This story was originally published on Friday May 12, in my weekly newsletter. To receive the newsletter, sign up here.
Sometimes the best tool to use is the one you already have. And for sensors, adding new algorithms to existing data may help provide entirely new information. That’s why Nokia’s Bell Labs division is looking at using fiber optic cables as a new type of sensor.
Mikael Mazur, a member of the technical staff at Bell Labs, said he is looking to turn the existing fiber optic cables along the sea floor, in buildings, and strung along telephone poles as a sensor to detect temperature changes, weather, earthquakes — even structural changes in buildings.
Fiber optic cable is already used as a sensor today, strung along pipelines and placed in buildings, but as Mazur explained, the features that make fiber a good sensor are the exact opposite of those that make fiber a good telecommunications material. Fiber sensors are extremely sensitive to changes in their position and vibrations, so telecommunications firms use a ton of digital signal processing to make sure the signal of the data flowing over the cable is separated from the noise of the environment around the cable.
But Mazur aims to figure out a way to use the existing fiber optic cables (and any new ones put in place for communications) as a sensor without sacrificing its ability to transmit data. For example, the subsea cables spanning the ocean could become a tool for geophysicists trying to predict the next earthquake or tsunami. Or they could provide valuable information about ocean currents or deep sea temperatures.

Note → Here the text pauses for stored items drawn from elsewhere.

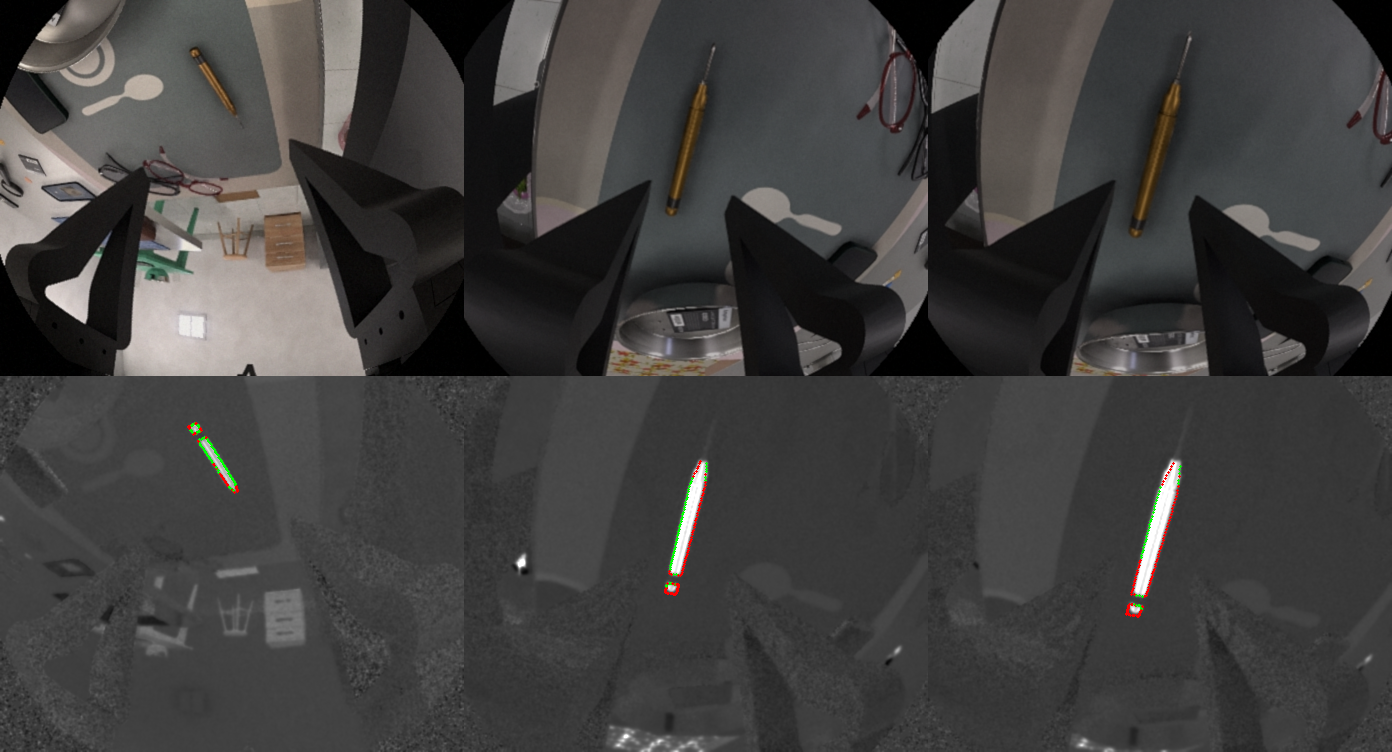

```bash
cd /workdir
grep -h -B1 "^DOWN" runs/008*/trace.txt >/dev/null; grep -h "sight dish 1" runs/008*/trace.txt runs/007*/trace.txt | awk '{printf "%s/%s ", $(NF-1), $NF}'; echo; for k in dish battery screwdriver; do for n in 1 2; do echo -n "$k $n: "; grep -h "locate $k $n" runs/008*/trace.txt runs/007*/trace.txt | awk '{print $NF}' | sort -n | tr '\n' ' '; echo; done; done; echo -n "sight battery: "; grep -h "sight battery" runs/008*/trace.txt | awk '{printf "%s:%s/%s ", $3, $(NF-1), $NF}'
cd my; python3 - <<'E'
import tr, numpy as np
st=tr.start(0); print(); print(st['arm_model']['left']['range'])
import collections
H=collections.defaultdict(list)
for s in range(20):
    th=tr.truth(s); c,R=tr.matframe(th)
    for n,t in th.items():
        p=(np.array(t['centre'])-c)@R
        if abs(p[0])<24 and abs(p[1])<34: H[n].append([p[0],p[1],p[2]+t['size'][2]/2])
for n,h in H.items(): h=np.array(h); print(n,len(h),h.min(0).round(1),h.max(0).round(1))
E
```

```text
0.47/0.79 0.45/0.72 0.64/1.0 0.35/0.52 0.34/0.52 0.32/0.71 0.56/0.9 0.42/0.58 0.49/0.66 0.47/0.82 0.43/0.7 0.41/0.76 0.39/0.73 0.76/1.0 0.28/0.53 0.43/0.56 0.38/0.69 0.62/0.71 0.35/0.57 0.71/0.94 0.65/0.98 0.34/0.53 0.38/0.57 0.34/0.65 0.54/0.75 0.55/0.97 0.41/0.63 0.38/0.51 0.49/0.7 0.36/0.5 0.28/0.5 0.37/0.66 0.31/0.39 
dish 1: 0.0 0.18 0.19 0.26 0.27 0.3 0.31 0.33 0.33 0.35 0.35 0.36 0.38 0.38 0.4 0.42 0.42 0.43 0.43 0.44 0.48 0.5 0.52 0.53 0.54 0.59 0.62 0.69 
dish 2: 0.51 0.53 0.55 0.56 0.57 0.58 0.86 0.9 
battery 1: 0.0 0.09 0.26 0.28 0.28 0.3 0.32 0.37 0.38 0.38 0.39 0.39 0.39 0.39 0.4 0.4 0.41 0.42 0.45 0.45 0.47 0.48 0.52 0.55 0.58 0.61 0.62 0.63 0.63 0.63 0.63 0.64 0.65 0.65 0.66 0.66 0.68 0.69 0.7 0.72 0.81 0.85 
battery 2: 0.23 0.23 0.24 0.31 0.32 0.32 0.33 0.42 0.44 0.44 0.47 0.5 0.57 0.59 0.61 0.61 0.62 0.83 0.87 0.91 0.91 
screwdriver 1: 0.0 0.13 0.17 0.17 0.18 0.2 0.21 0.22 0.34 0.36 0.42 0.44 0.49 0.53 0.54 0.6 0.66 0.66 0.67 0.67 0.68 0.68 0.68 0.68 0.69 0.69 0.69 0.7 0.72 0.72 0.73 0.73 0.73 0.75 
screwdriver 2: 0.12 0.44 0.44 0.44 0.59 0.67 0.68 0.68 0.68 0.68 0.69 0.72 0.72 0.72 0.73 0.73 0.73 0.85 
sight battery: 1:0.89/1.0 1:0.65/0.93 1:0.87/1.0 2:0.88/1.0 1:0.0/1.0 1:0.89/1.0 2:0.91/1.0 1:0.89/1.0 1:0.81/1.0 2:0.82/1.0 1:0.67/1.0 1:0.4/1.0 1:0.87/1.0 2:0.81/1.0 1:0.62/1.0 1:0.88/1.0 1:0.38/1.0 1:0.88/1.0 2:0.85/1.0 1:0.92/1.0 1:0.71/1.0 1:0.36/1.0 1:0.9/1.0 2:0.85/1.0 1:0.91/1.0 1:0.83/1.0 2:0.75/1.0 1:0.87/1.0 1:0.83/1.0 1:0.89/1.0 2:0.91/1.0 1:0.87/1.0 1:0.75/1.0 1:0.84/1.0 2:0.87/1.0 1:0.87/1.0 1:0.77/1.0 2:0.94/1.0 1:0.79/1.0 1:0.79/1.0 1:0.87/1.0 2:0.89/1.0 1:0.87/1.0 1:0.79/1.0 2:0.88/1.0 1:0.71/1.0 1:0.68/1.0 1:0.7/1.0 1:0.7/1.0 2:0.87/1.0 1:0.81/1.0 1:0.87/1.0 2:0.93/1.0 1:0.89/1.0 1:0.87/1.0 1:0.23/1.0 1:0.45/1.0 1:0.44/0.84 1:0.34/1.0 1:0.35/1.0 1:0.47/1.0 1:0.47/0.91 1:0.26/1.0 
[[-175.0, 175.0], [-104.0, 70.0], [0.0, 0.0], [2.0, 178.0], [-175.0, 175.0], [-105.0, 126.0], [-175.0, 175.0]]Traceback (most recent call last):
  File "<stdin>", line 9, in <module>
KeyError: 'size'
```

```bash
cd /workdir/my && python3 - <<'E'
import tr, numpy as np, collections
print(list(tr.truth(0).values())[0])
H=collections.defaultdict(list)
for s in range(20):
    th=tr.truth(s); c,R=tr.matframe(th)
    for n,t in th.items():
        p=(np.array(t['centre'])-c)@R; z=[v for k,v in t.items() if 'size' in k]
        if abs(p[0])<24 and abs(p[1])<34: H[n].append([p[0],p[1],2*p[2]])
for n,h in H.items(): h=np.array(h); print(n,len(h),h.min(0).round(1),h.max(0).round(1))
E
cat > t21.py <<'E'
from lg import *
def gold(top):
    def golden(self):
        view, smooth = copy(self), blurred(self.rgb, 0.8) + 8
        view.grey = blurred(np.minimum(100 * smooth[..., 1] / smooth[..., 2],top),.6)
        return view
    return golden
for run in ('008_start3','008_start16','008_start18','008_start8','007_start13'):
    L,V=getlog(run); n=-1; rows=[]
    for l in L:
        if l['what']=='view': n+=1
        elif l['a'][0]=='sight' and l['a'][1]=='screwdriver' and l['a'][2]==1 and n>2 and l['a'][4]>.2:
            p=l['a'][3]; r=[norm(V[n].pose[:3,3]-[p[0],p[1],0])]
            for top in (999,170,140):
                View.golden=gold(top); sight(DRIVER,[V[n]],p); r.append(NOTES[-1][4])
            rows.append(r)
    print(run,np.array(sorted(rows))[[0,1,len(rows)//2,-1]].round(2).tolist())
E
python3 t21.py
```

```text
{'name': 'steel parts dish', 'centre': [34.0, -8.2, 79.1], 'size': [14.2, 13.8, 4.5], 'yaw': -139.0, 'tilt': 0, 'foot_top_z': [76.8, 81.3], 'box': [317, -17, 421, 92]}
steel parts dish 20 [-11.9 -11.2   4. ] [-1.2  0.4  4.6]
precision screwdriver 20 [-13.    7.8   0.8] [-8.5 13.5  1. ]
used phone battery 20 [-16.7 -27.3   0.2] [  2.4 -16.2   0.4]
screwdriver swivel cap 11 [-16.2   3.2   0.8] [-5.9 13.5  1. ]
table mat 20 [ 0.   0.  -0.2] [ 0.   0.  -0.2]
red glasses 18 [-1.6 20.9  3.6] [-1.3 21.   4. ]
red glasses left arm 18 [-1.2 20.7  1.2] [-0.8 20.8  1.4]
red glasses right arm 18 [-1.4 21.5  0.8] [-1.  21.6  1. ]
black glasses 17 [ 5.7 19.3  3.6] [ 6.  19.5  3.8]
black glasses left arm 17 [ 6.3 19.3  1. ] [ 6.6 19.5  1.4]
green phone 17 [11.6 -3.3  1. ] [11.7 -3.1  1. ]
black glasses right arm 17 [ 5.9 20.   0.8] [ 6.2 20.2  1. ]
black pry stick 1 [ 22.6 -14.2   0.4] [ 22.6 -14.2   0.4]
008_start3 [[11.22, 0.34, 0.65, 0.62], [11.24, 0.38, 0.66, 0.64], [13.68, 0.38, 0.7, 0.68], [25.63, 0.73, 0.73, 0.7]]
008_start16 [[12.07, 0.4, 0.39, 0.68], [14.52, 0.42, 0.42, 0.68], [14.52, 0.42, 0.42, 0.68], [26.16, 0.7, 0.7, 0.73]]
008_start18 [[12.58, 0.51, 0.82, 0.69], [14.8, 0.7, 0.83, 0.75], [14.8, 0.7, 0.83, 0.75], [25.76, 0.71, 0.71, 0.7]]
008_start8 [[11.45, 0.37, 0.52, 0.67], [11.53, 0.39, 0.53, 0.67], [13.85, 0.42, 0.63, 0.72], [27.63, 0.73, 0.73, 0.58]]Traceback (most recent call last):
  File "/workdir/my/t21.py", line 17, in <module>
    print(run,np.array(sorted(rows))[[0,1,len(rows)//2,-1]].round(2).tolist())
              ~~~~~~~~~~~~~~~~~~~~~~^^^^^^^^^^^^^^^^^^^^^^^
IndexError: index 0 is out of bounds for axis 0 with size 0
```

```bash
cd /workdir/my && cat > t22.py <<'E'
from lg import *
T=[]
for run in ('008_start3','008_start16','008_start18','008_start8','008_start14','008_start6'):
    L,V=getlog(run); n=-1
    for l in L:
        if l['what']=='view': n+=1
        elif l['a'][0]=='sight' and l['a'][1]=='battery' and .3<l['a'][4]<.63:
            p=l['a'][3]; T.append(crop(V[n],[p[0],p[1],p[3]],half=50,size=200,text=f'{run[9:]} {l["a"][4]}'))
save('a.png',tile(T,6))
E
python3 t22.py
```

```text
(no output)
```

In buildings, fiber could be used to detect structural changes and damage caused by vibrations, while fiber laid near train tracks could detect damage to tracks and even the passage of trains.
But when it comes to sensing, the miles-long ropes of fiber currently used in telecommunications are too long. Sending data using light over long distances requires the use of optical repeaters that pick up the data as the transmission falls off and sends it along. Think of it as a relay race conducted by light and electronics, with the packets of data as the baton. Sensor readings can’t get passed along in that relay.
There are other challenges. Indeed, it’s still early days for this research. Mazur and Bell Labs have built a 524-kilometer-long (326-mile-long) aerial test cable between Gothenburg and Karlstad in Sweden to test some of the sensing capabilities of communications fiber. He presented the results of those tests in March. Research from Bell Labs may or may not make it into the real world, however, and Mazur referred my questions about timing and deployment to the optical business unit at Nokia.
If sensing does get deployed as part of a communications link, it’s unclear how sensor data would get translated into insights and be shared with interested parties. Generally communications firms care most about getting bits across a network, not what else that network can tell us.
Perhaps governmental or enterprise clients would contract with a fiber company to piggyback on the telecommunications infrastructure for their own business. It’s too soon to worry about that yet, but it’s a problem I think would be a good one to have. More sensing, especially sensing based on equipment we already have deployed, is a good thing.